De laatste tijd pak ik het anders aan. Geen voerkorf meer, maar het aas injecteren met pilchard-olie of bestrijken met een sterke geurstof. Inwerpen... naar de bodem laten zakken... lijn strak draaien...  maar... het aas vanaf nu niet meer verplaatsen. Het geurspoor op de bodem is begonnen en afhankelijk van de stroming verplaatst het zich langzaam stroomafwaarts om vis te lokken... en dat spoor mag niet meer onderbroken worden ! Ik weet nog hoe de ervaren schipper van onze haaien-expeditie in Ierland ontzettend sjagrijnig werd toen wij in onze domme onschuld de rubby-dubby zak uit het water hadden gehaald om hem bij te vullen met verse makreel. No no no ! You should never break a scent trail !  Fish will lose that trail and stop swimming in the right direction. Now we will have to wait much longer. Damn !

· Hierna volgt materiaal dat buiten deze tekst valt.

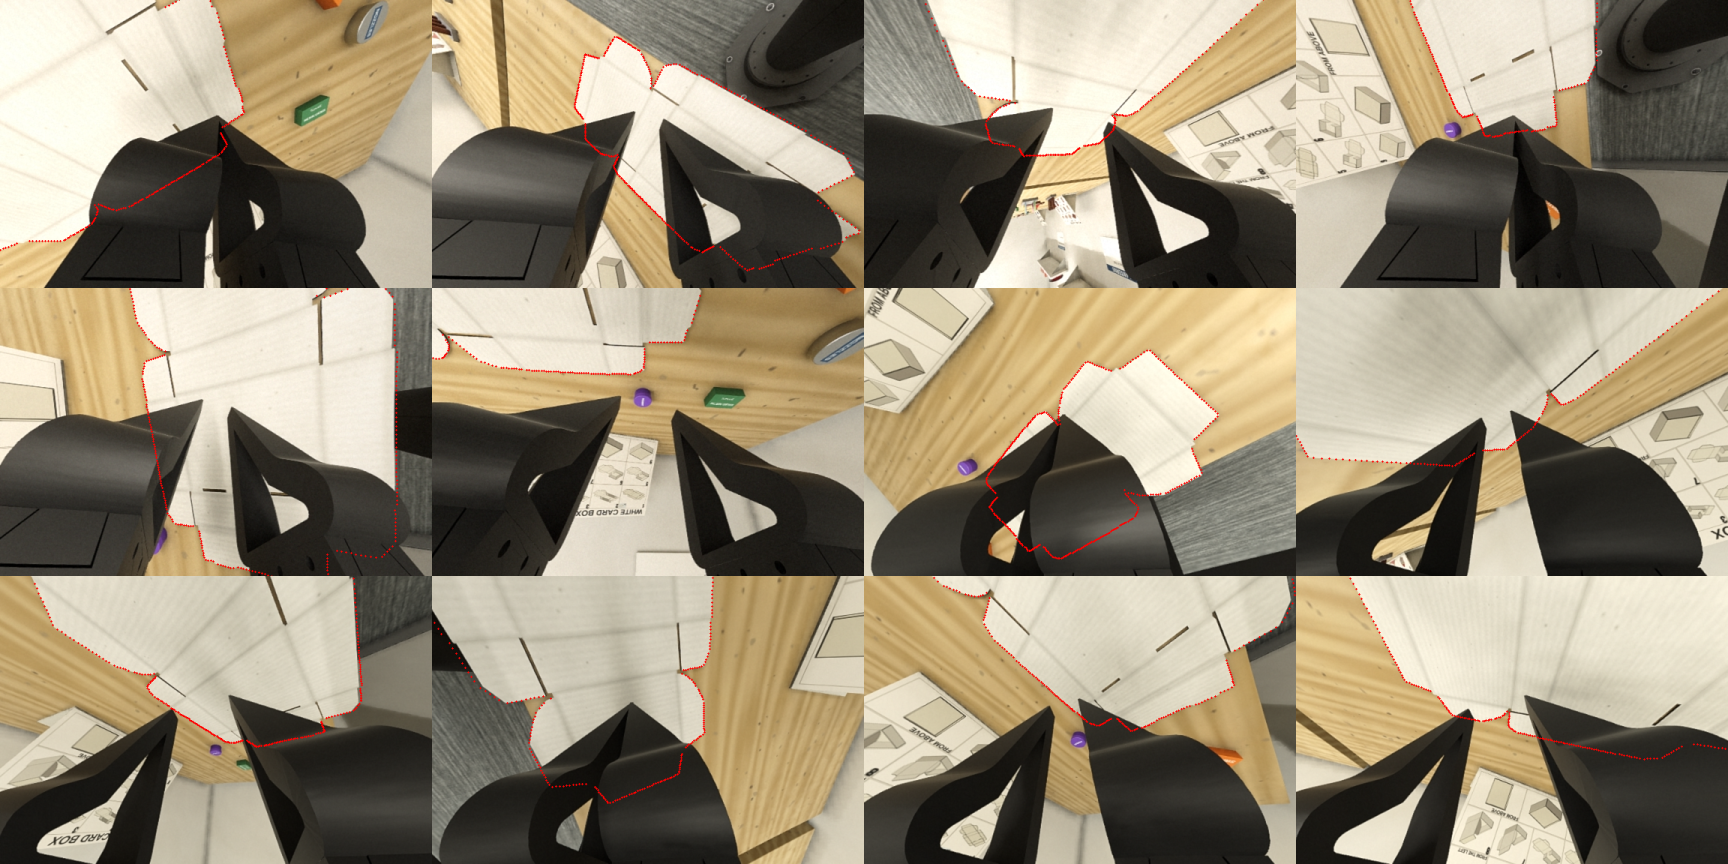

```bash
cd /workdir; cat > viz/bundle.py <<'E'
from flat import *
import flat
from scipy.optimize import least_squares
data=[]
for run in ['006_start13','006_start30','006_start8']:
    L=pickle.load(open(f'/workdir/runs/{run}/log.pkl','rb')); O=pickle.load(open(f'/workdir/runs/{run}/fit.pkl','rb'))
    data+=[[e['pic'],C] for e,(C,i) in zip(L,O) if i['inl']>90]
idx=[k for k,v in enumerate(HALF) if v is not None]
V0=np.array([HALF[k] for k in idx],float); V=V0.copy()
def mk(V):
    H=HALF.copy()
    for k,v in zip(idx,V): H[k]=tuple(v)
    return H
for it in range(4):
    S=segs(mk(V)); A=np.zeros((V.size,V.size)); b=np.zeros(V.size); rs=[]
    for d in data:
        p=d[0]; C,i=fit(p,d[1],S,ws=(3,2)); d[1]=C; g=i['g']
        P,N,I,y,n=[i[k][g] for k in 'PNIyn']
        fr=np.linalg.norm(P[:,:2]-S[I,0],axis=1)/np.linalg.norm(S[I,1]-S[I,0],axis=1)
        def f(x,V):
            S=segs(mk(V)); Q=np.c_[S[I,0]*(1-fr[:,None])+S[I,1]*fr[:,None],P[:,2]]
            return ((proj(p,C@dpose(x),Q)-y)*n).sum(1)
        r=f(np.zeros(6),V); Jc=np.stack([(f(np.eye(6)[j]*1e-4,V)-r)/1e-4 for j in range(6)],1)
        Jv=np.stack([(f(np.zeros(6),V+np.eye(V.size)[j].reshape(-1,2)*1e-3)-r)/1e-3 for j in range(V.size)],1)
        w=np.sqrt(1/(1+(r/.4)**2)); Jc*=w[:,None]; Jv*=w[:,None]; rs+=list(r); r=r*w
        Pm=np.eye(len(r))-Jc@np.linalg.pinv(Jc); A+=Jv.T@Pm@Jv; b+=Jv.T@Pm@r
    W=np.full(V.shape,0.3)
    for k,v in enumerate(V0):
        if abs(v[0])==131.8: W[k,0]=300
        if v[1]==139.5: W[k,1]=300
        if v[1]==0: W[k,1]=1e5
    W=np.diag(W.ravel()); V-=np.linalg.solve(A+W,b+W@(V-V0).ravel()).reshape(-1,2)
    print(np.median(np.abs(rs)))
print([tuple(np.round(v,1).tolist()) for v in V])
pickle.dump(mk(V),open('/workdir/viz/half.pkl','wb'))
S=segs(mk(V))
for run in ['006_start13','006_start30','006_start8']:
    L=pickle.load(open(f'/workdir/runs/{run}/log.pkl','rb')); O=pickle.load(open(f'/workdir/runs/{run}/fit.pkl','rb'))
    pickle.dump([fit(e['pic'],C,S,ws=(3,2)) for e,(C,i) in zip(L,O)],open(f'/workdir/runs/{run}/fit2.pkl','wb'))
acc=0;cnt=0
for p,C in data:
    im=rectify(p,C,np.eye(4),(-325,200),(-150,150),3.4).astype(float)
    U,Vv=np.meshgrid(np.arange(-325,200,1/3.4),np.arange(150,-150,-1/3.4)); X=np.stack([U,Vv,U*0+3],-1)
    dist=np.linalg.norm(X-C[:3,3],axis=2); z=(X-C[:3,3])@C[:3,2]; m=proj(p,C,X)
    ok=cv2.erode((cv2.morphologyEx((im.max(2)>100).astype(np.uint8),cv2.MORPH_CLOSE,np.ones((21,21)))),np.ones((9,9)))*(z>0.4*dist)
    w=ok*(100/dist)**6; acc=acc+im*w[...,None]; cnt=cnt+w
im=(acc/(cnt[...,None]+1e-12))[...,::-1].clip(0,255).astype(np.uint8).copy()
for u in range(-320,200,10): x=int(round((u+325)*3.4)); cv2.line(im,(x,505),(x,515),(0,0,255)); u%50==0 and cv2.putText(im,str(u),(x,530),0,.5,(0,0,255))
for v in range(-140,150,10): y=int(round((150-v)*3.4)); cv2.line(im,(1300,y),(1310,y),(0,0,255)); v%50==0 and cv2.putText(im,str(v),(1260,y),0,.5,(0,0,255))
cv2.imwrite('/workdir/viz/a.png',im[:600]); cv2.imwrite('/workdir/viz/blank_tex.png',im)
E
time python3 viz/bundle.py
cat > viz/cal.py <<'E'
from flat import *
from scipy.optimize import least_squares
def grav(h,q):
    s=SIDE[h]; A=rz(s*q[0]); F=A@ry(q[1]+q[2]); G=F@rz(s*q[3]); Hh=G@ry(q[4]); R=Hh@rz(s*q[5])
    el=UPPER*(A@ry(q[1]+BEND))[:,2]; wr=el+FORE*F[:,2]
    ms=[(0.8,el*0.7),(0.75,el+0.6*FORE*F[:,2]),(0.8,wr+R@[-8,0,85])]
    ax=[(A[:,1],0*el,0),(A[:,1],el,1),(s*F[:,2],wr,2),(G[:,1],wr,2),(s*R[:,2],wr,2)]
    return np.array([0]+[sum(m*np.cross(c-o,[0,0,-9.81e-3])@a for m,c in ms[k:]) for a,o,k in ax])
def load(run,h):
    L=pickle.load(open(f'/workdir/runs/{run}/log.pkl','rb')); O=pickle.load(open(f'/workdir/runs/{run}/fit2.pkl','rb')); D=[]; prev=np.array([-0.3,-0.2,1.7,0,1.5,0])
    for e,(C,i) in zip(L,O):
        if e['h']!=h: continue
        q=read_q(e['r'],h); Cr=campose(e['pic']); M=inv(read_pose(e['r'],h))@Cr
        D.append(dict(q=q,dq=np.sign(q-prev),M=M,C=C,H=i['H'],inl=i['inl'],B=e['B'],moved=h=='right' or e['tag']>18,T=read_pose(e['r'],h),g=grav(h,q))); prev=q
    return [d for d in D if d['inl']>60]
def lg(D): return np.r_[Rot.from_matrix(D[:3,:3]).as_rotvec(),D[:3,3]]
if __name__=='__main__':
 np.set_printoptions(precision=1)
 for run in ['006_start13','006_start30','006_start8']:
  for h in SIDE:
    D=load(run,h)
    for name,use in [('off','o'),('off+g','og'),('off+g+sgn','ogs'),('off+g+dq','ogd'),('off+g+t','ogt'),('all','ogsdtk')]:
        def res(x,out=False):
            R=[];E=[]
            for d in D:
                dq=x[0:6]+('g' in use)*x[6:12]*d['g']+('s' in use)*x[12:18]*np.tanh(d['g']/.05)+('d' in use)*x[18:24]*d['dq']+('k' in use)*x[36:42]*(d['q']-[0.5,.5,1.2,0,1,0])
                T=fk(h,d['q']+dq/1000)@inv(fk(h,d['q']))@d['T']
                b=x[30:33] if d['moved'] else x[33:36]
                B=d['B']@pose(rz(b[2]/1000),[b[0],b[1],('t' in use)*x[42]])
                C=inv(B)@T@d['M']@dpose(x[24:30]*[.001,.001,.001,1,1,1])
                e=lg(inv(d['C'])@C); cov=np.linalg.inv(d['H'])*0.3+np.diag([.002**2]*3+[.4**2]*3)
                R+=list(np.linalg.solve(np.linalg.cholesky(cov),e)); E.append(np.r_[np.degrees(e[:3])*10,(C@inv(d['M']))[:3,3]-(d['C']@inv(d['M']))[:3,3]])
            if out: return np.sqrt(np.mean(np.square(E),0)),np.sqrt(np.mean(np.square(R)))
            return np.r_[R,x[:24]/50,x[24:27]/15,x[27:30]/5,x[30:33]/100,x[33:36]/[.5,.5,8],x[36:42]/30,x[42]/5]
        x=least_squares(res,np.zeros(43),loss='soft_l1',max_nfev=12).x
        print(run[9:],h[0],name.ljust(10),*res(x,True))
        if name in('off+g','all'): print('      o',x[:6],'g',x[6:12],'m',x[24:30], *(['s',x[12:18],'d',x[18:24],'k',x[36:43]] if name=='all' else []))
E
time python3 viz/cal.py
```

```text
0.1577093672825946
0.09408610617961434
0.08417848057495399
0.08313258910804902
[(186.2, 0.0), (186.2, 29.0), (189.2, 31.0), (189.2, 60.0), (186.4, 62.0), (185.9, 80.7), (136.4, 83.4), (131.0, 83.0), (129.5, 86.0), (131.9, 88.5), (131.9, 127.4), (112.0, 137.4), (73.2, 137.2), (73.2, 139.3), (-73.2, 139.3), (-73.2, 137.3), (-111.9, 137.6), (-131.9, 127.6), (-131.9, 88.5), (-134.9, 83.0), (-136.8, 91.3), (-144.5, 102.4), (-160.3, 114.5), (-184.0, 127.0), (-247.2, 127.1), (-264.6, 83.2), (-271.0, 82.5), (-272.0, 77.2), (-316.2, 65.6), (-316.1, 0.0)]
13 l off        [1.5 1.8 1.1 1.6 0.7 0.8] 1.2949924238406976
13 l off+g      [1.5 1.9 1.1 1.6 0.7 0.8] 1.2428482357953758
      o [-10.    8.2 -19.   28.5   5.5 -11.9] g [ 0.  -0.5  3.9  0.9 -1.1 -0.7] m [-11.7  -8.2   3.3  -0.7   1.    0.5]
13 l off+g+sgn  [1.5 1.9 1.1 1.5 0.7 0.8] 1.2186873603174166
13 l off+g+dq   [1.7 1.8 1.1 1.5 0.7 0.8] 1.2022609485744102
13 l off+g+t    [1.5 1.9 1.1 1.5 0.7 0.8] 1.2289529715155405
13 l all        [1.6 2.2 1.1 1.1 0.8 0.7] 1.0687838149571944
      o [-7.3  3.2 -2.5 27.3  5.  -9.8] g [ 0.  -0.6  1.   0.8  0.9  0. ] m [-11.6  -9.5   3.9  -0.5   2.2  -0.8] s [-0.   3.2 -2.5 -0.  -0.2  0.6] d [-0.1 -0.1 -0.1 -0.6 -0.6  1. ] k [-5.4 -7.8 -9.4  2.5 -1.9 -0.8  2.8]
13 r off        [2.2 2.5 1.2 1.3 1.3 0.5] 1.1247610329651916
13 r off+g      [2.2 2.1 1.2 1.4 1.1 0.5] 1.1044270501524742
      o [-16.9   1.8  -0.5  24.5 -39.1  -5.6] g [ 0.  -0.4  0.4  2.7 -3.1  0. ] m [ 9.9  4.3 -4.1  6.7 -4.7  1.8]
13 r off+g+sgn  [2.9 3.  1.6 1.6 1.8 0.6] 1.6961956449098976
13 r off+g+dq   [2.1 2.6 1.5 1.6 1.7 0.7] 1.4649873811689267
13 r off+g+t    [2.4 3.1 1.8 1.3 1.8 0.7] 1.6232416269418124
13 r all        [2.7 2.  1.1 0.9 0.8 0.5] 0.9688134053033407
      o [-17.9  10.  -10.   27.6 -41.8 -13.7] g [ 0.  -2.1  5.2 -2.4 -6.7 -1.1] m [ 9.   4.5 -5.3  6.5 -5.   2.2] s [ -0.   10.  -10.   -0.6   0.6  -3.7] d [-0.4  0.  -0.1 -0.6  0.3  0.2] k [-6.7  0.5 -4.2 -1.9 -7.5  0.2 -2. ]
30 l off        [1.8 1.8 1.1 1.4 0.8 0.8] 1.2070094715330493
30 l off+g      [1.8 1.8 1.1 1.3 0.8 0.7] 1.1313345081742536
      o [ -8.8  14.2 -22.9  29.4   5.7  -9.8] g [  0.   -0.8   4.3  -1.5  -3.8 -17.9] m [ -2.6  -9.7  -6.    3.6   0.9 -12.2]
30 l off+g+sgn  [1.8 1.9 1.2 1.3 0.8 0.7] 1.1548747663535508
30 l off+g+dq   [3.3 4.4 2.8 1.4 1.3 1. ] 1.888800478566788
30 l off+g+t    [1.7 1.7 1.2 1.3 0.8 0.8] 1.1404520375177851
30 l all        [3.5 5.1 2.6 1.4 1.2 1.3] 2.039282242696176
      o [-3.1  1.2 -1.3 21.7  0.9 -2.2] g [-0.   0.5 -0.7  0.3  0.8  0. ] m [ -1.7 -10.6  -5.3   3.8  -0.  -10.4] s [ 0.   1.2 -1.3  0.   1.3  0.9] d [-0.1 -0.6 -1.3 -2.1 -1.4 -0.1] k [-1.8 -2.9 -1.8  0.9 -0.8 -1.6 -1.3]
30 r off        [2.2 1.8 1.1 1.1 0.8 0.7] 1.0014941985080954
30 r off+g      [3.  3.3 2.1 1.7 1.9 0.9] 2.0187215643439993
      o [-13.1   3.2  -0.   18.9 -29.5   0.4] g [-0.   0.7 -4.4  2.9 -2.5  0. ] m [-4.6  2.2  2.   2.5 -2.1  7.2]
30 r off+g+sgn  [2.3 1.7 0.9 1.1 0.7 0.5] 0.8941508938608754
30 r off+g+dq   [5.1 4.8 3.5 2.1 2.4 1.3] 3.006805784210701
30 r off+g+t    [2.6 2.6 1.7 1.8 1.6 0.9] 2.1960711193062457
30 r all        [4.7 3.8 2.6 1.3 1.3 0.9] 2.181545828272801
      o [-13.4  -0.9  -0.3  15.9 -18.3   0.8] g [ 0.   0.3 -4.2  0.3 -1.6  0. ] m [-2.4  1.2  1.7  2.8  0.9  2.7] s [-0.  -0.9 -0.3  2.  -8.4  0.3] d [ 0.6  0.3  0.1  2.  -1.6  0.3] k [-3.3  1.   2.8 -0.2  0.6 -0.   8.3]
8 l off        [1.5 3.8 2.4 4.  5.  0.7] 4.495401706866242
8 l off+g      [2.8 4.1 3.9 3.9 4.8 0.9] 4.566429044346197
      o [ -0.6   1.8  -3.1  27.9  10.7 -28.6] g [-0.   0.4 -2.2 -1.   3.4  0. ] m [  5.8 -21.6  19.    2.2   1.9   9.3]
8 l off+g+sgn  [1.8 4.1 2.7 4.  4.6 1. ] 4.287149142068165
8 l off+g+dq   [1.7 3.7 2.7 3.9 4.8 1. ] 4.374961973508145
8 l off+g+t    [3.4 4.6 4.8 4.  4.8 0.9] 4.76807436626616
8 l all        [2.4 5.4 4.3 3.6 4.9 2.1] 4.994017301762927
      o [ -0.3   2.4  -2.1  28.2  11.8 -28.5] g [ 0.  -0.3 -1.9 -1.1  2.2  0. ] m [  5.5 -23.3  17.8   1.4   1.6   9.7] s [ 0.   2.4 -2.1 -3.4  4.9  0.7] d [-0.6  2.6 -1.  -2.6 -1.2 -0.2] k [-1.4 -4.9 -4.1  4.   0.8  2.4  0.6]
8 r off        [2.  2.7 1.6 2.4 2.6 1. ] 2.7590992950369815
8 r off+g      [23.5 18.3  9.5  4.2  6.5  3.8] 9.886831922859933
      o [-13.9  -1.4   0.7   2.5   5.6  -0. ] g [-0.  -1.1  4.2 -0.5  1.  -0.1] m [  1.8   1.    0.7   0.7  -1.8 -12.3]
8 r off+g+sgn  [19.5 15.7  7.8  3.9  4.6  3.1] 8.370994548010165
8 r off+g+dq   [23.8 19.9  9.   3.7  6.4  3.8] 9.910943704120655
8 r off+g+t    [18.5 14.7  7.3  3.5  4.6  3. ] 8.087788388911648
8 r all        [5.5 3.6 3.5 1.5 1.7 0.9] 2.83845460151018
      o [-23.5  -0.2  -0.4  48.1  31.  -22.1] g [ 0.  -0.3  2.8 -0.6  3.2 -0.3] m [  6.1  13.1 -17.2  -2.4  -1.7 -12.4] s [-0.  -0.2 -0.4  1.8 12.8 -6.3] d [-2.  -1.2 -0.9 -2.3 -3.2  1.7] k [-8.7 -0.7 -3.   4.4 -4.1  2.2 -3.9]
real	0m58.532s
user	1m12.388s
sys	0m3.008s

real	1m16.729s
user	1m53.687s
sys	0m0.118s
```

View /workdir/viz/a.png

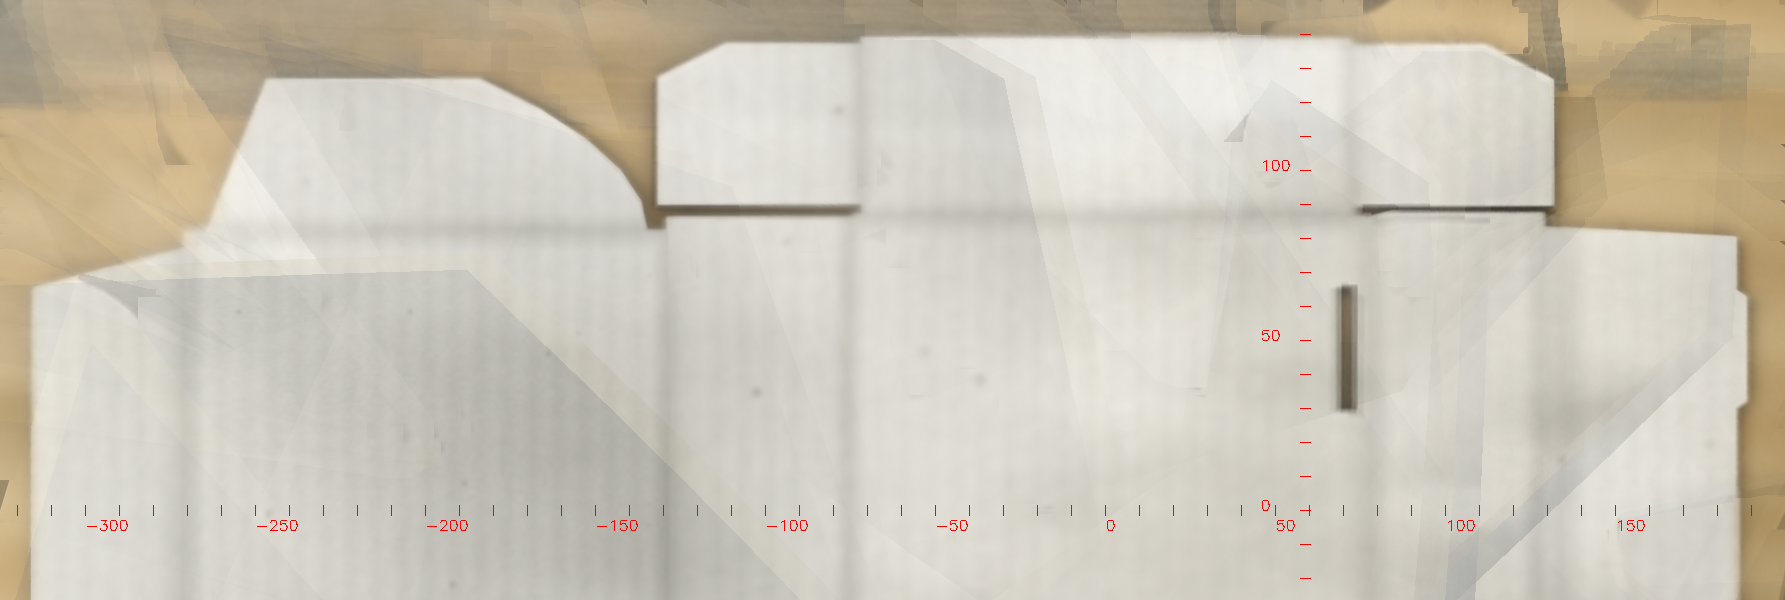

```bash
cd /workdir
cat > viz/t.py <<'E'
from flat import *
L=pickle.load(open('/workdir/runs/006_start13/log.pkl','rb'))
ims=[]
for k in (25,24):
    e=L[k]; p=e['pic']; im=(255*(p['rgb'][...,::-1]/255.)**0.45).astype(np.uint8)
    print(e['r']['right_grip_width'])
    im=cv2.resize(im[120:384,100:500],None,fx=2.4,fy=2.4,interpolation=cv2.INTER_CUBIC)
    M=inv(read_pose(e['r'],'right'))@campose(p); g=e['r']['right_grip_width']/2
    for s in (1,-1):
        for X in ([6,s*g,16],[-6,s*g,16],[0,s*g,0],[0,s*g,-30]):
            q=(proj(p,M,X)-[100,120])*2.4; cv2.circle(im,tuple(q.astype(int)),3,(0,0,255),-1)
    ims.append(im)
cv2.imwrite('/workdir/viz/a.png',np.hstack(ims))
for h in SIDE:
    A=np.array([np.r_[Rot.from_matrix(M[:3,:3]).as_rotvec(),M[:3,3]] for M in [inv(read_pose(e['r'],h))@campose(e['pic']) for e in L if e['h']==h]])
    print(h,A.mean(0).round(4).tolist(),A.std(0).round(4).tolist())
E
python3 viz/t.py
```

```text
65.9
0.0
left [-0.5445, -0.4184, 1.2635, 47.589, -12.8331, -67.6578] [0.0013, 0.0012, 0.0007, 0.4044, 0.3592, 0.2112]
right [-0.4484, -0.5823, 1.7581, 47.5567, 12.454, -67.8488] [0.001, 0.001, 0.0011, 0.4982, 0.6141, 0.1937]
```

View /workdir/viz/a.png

Zodra je een geurend aas op de bodem een paar meter zou verplaatsen... wordt dat geurspoor meteen verstoord en zal de aanzwemmende vis je aas veel moeilijker kunnen vinden. Dus het aas moet echt stil blijven liggen om optimaal vis te lokken. Dat betekent dat je na het inwerpen de lijn niet zo strak moet draaien dat het lood gaat verschuiven. Maar... dat wil niet zeggen dat je het een hele lange tijd moet laten liggen. Juist wèl vaak inhalen en steeds aas verversen en weer opnieuw ingooien en een nieuw  geurspoor trekken... levert meestal meer vis op dan lang afwachten met aas op de haak dat allang zijn geur heeft verloren, of al door de krabben is aangevreten. Maar één ding is zeker: zodra die geurstoffen worden opgepikt door de sensoren in de neus van een haai...   zwemt hij gegarandeerd achter zijn neus aan... richting jouw aas. Duurt nooit lang. 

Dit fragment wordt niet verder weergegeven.